5                        Goodman next argues that the circuit court erroneously exercised its discretion by denying his defense counsel’s motion at the sentencing hearing for a competency evaluation.  “No person who lacks substantial mental capacity to understand the proceedings or assist his or her own defense may be tried, convicted or sentenced for the commission of an offense so long as the capacity endures.”  Wis. Stat. § 971.13(1) (2001-02).  A person is competent if he or she “has sufficient present ability to consult with his [or her] lawyer with a reasonable degree of rational understanding—and … has a rational as well as factual understanding of the proceedings.”  State ex rel. Haskins v. County Courts, 62 Wis. 2d 250, 265, 214 N.W.2d 575 (1974) (quotation omitted).  To determine whether a defendant is competent, “[w]hat prosecution, defense counsel, and court need to know are the facts relevant to the decisions they must make:  In what ways the accused’s mental condition would affect his ability to understand the particular legal proceedings in prospect and to cooperate with his counsel.”  Id. (quotation omitted). “Elaborate diagnoses or elaborate psychiatric evaluations directed to the ultimate treatment of the subject are of little use to a court in determining this question.”  Id. 

6                        Again, we conclude that the circuit court acted inappropriately, but did not commit error.  The circuit court repeatedly interrupted counsel, refused to listen to counsel’s arguments, and made contradictory statements about the level of specificity it expected from counsel regarding her basis for questioning Goodman’s competency.  Nevertheless, the circuit court’s colloquy with Goodman shows that Goodman understood the proceedings and was able to assist his counsel; the circuit court had the benefit of extended prior contact with Goodman, enhancing its ability to determine Goodman’s understanding and abilities.  We note, too, that Goodman has not provided us with specific information on appeal that the court did not know or did not learn because the court interrupted defense counsel that might lead us to conclude that there was an error.  Therefore, we reject this argument.  

7                        Finally, Goodman argues that the sentence was based on inaccurate information.  “A defendant has a due process right to be sentenced on the basis of true and correct information.”  State v. Anderson, 222 Wis. 2d 403, 408, 588 N.W.2d 75 (Ct.

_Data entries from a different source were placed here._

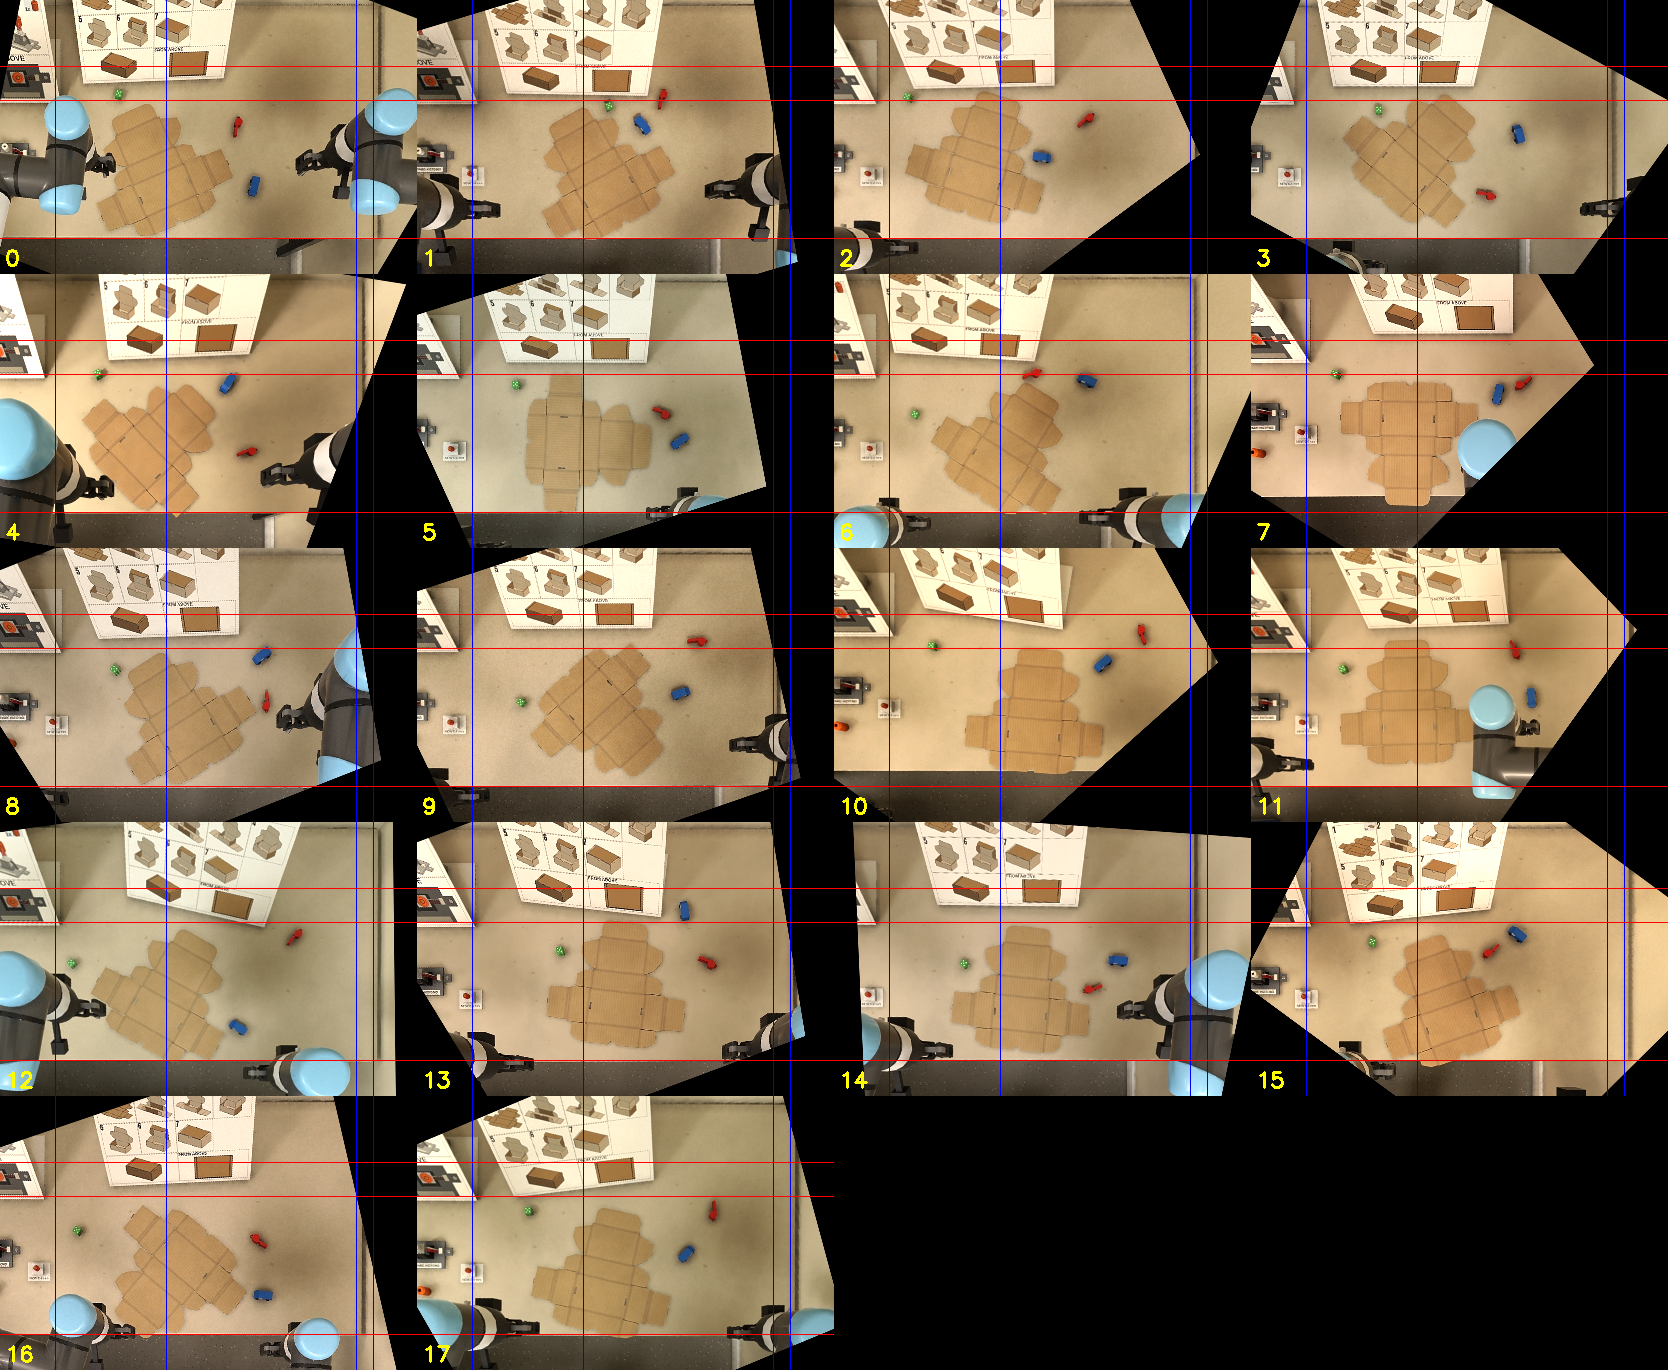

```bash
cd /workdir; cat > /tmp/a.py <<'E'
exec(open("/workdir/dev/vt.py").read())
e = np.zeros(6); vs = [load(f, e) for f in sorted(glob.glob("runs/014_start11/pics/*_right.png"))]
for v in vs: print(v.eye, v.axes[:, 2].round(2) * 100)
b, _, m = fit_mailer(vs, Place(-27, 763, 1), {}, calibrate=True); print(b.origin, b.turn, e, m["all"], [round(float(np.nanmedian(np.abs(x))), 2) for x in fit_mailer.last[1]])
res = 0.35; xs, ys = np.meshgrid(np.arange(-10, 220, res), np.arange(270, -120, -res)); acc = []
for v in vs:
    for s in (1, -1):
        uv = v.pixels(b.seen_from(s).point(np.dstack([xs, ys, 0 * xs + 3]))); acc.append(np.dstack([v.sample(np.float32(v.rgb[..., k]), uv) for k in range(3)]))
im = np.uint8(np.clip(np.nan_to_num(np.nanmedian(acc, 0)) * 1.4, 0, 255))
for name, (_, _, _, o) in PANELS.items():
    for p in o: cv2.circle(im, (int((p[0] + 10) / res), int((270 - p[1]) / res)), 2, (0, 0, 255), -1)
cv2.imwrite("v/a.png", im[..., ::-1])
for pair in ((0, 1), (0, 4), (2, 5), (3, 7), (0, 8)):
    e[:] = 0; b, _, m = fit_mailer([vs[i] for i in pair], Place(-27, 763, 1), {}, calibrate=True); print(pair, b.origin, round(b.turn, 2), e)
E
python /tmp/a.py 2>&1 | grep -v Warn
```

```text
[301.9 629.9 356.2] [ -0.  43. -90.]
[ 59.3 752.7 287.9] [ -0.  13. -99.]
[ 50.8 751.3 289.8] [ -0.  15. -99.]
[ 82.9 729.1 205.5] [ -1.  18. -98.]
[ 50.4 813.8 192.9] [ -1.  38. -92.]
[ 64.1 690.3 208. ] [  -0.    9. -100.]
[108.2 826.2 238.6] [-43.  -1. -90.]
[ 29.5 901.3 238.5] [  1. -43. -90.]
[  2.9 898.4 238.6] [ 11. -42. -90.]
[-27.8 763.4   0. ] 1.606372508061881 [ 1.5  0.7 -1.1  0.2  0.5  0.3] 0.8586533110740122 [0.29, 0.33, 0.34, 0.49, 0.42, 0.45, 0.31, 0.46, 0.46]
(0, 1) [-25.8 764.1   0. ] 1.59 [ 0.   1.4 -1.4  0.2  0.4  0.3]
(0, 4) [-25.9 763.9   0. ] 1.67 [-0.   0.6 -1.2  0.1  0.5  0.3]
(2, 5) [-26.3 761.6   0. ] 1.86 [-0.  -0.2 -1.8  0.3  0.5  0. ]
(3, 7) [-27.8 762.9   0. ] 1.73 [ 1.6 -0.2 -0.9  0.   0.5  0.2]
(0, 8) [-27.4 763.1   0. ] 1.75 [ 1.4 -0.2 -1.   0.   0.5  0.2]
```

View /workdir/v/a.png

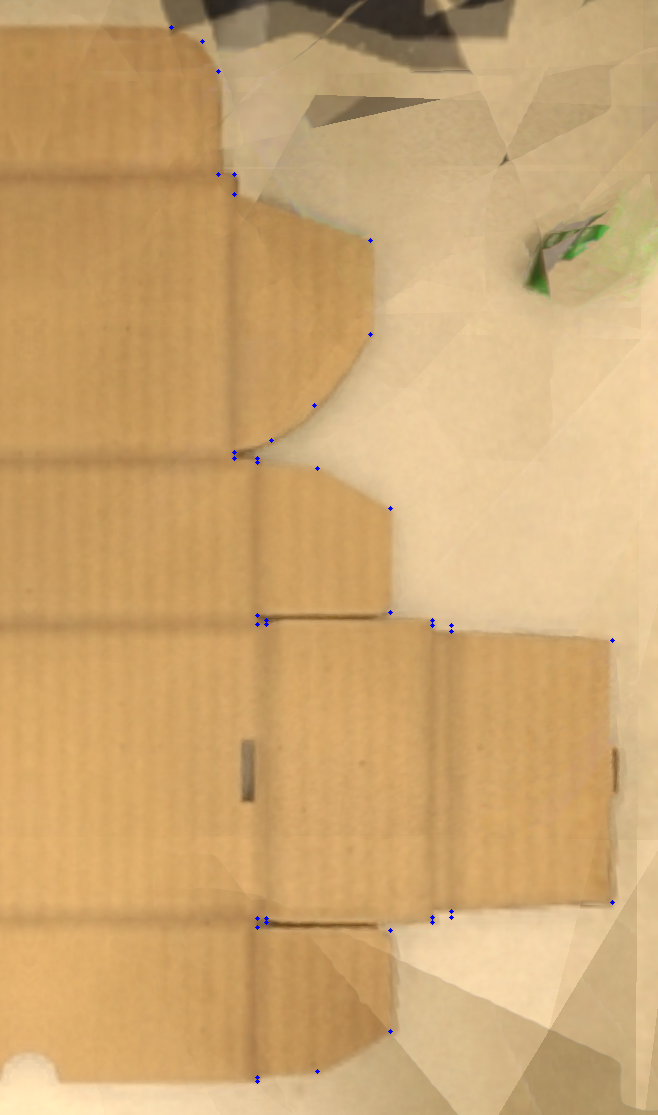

App. 1998).  “A defendant who requests resentencing must show that specific information … was inaccurate and that the court actually relied upon the inaccurate information in sentencing.”  Id. 

8                        Goodman argues that the circuit court incorrectly believed that he had not been to any AA meetings.  When Goodman brought the motion to modify his sentence, he presented proof that he had attended the meetings, which had been in his probation file before sentencing, but was overlooked by his probation officer.  Goodman also contends that the circuit court believed that he failed to report to his probation officer because he was intentionally disregarding his sentence, when in fact he was just confused about when to report.  He points to documentation that he mistakenly presented himself to the House of Correction to serve a stayed jail sentence during the same time period as his failure to report for probation as evidence of his confusion. 

9                        In the order denying Goodman’s motion for sentence modification, the circuit court explained that, even if this new information had been presented at sentencing, it would not have changed the sentence imposed because the sentence was primarily based on Goodman’s lengthy prior criminal history and his failure on probation.  Our review of counsel’s arguments at sentencing and the circuit court’s explanation for its sentence supports the circuit court’s ruling.  Goodman’s AA attendance and his failure to report for probation, while important, were but two of many items discussed and were not the primary focus at sentencing.  Because the erroneous information did not provide the basis for the sentence, we reject Goodman’s argument that he should be resentenced. 

            By the Court.—Judgments and order affirmed.

            This opinion will not be published.  See Wis. Stat. Rule 809.23(1)(b)5 (2001-02).